Professor Spence said: “Parmesan cheese should probably be avoided, although it is a great source of umami, given that one of the key volatile chemicals found in sweaty socks.”
Lufthansa labeled rice-based risottos as poor palatability, citing the fact that “they become dry and sticky when reheated”. He added: “However, replacing rice with alternatives such as barley makes the dish suitable for in-flight meals.”
Cauliflower dishes are unlikely to be served by airlines – as they have a pungent odor
An example of a VistaJet menu that was offered on a flight from Paris to Los Angeles.
Lufthansa also explained why it is wary of certain vegetables, adding that “Brussels sprouts, cauliflower and sauerkraut should only be used sparingly” due to the “strong smell”. In addition, it stated that “they are also more difficult to digest than other vegetables.”
Meanwhile, VistaJet has added oysters and duck breast to its list of hazardous materials.

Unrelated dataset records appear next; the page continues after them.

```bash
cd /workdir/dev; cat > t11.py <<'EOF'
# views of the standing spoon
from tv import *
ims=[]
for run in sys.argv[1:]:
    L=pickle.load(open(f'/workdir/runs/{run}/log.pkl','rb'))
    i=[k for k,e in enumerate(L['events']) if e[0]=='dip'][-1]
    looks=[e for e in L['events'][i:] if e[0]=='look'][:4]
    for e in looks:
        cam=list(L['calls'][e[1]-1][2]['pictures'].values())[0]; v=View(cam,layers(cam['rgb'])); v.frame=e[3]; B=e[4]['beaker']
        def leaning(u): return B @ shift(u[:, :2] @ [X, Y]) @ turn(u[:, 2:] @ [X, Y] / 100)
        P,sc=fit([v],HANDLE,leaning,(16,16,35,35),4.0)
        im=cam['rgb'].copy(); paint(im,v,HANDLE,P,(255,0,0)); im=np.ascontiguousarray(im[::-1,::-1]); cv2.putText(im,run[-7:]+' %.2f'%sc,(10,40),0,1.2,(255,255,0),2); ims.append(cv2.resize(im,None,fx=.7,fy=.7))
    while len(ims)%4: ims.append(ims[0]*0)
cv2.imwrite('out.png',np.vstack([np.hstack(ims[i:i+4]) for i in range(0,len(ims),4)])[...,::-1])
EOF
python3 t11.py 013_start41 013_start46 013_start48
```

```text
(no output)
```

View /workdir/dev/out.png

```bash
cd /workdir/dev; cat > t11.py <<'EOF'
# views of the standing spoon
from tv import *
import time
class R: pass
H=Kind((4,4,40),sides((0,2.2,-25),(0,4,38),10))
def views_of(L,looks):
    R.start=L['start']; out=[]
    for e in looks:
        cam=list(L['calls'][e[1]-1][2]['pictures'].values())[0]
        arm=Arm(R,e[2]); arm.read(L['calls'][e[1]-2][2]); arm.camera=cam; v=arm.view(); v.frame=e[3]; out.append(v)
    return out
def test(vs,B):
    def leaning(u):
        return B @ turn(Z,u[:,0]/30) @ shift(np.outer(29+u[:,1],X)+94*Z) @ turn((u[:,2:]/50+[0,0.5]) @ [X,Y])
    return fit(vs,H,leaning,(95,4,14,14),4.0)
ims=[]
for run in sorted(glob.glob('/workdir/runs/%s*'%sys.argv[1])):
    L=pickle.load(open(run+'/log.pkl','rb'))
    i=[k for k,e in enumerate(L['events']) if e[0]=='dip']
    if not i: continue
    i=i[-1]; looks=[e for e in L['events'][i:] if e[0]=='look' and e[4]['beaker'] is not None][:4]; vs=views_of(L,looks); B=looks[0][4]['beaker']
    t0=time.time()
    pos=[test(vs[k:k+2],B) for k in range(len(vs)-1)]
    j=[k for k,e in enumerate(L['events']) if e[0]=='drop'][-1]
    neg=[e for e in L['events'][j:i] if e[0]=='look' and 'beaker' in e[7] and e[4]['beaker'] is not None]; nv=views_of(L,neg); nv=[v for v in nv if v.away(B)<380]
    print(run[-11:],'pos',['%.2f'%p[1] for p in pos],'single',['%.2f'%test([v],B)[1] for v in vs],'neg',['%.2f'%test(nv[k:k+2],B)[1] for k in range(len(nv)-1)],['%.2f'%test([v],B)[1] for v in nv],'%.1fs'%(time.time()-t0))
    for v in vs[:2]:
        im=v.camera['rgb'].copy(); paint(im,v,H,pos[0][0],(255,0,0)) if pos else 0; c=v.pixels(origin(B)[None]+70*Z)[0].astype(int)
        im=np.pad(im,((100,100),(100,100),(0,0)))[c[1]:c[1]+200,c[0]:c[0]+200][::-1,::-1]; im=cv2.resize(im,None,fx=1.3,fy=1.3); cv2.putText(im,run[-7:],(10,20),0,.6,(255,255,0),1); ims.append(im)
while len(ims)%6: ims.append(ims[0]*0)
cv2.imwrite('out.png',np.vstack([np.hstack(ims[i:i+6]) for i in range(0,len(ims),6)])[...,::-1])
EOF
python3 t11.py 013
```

It said: “Oysters are the real taste of the sea, but for health and safety reasons, we do not serve them on board as the correct temperature cannot be guaranteed from kitchen to serving.” Instead, opt for light, healthy sushi or sashimi. Earthy and spicy seasonings will work great at altitude.
“And duck breast with plum sauce is a classic, but in the air it has a hard time conveying the mouthfeel and taste. At altitude, the chest becomes dry, the skin loses elasticity and may become stale in taste.